Einen neuen wichtigen Beitrag zur Beantwortung dieser Frage lieferte die NASA-Raumsonde Galileo, die nach mehrfachen Europa-Visiten am 3. Januar dieses Jahres den Jupitermond erneut umrunde und sein Magnetfeld unter die Lupe nahm. Geklärt werden sollte, ob sich der magnetische Nordpol des Mondes bewegt oder nicht.
Wenngleich das NASA-Galileo-Team immer noch dabei ist, die immense Datenflut auszuwerten, die der Orbiter während seines Vorbeiflugs in einer Entfernung von nur 351 Kilometern sammelte, glauben die Wissenschaftler jetzt, des Rätsels Lösung gefunden zu haben. Vor wenigen Tagen warteten sie in Science mit der Meldung auf, dass die unzähligen Risse auf der Oberfläche nicht anderes als Spalten zwischen riesigen Eisschollen sind. Ihren Angaben zufolge zeigen die jüngsten Galileo-Aufnahmen, die sich an Europas Oberfläche Eisplatten bewegen. Sie verändern ihre Position derart beständig, dass sie eigentlich nur auf einer Flüssigkeit schwimmen können. Dr. Margaret Kivelson von der University of California in Los Angeles und ihre Kollegen sind sich sicher: Nur wenige Kilometer unter Europas Eis-Oberfläche existiert ein flüssiger Ozean aus Wasser. Dies ergaben Magnetfeldmessungen der Raumsonde vom 3. Januar dieses Jahres. Bei seinem Vorbeiflug registrierte das Magnetometer von Galileo, dass das Magnetfeld des Mondes regelmäßig die Richtung wechselt. Daraus folgerten die Forscher, dass sich unter der Oberfläche von Europa in etwa fünf bis 20 Kilometern Tiefe eine leitende Substanz befindet. Da sich Europa im äußeren Magnetfeld des Planeten Jupiter bewegt, entsteht durch den klassischen Induktionseffekt dabei ein neues, sekundäres Magnetfeld. Dass der Nordpol regelmäßig seine Position ändert, lässt sich durch elektrische Ströme erklären wie sie von Salzwasserozeanen verursacht werden. Da Eis eine geringere Leitfähigkeit als Wasser hat, kommt es daher als Ursache nicht in Frage, und teilweise aufgetautes Eis, das einen ähnlichen Effekt verursachen könnte, halten die Wissenschaftler wegen der relativ hohen Temperaturen im Inneren von Europa für unwahrscheinlich.

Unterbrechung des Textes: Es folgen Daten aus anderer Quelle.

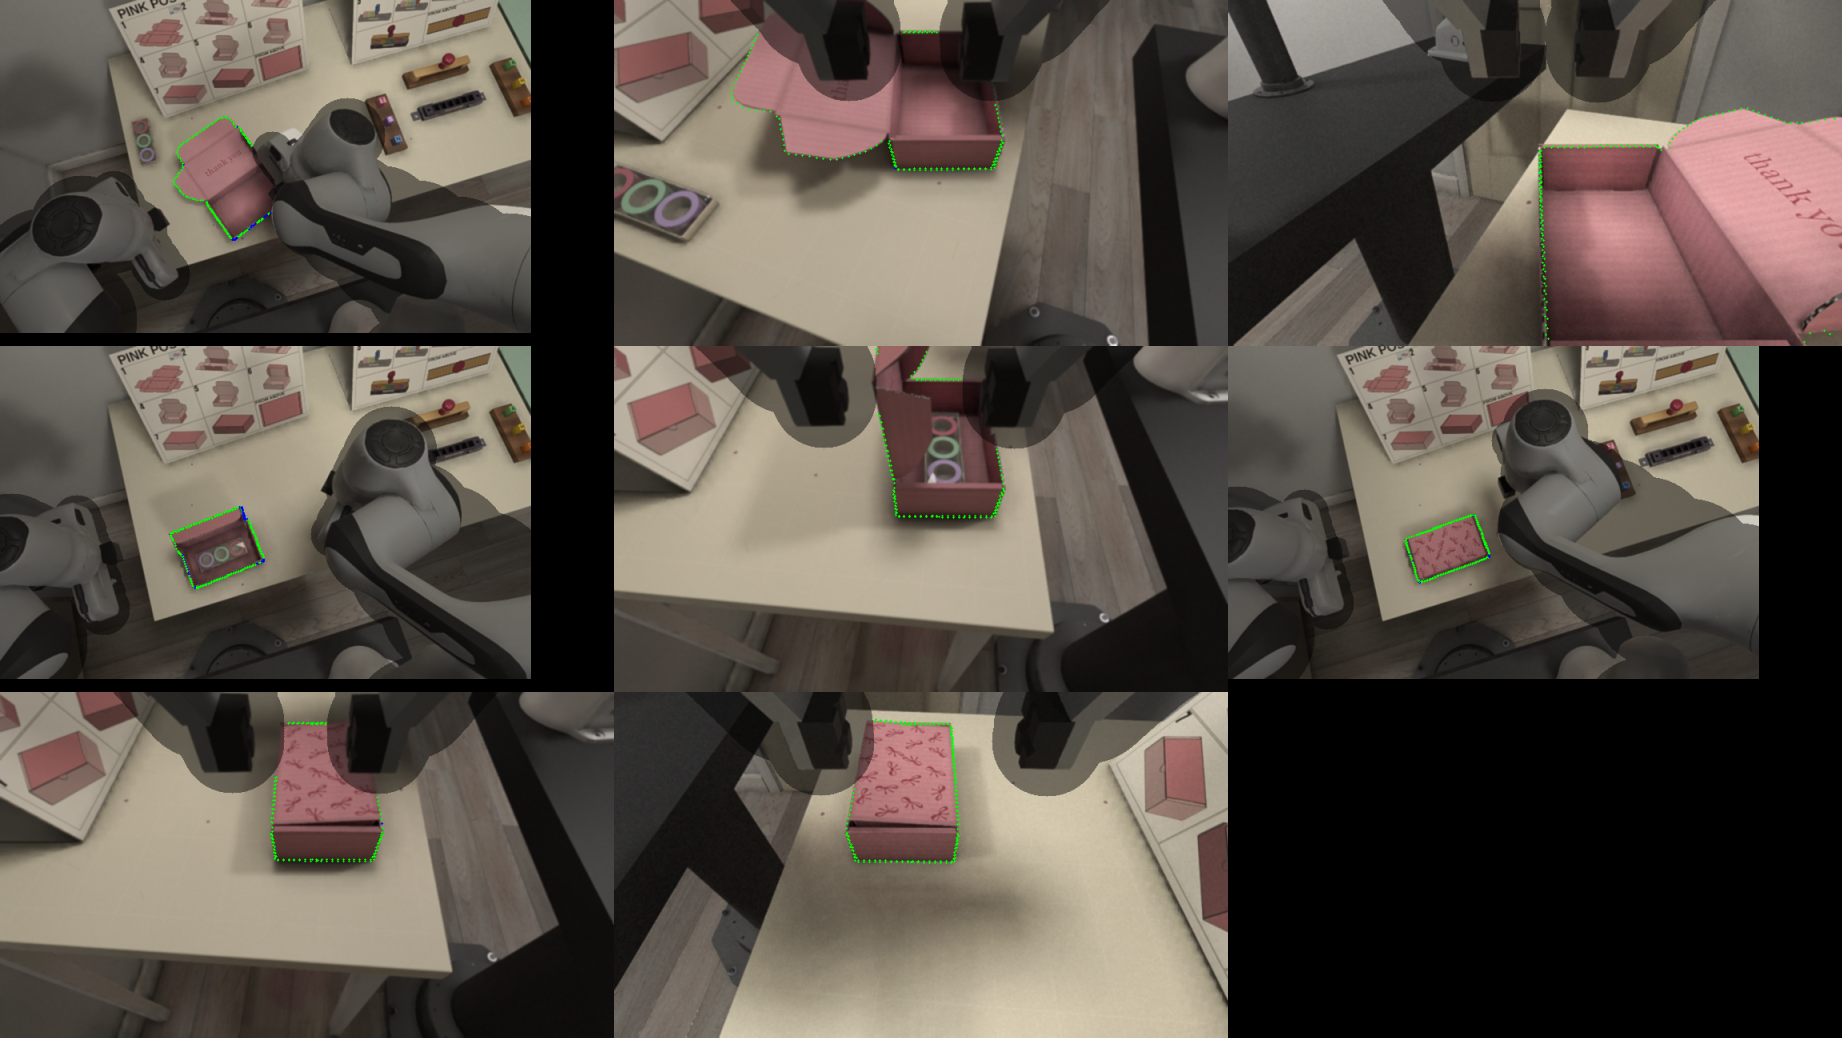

Die Daten, die das Magnetometer von Galileo lieferte, sind tatsächlich mit den Messwerten vergleichbar, die man erwarten würde, wenn sich unter der Oberfläche eine Schicht mit elektrisch-leitendem Material - etwa ein flüssiger, salziger Ozean - befinden würde. "Wir haben gute Gründe anzunehmen, dass die Oberflächenschichten aus flüssigem oder gefrorenem Wasser bestehen", meint Dr. Margaret Kivelson von der Universität von Kalifornien (Los Angeles). Darauf hätten auch schon frühere Gravitationsmessungen hingewiesen, die auf eine mit Wasser vergleichbare geringe Dichte hinweisen. Aber Eis sei kein guter Leiter und daher glaube man eher an einen flüssigen Ozean. "Ich bin von Natur aus vorsichtig, aber diese neuen Beweise, sprechen sehr deutlich für einen Ozean, da das Magnetfeld des Jupiter seine Richtung an dem Ort, an dem sich Europa befindet, alle 5,5 Stunden ändert", erläutert Dr. Kivelson voller Optimismus.
Ob die Voraussetzung für Leben auf dem Jupitermond Europa wirklich gegeben ist, könnte im Jahr 2006 die bereits mehrfach verschobene Europa Orbiter Mission klären. Denn bei Ankunft wird sie direkt in eine Umlaufbahn um den Jupitermond Europa einschwenken und die kilometerdicke Eisschicht des Himmelskörpers, vor allem den vermuteten Ozean mit flüssigem Wasser näher untersuchen. Sollte eines Tages auf Europa auch nur eine Bakterie gefunden werden, wäre es der erste echte Beweis, dass wir im All nicht allein sind. Es würde unser Bewusstsein für immer verändern. "Galileo" hätte wieder einmal unser Weltbild verändert.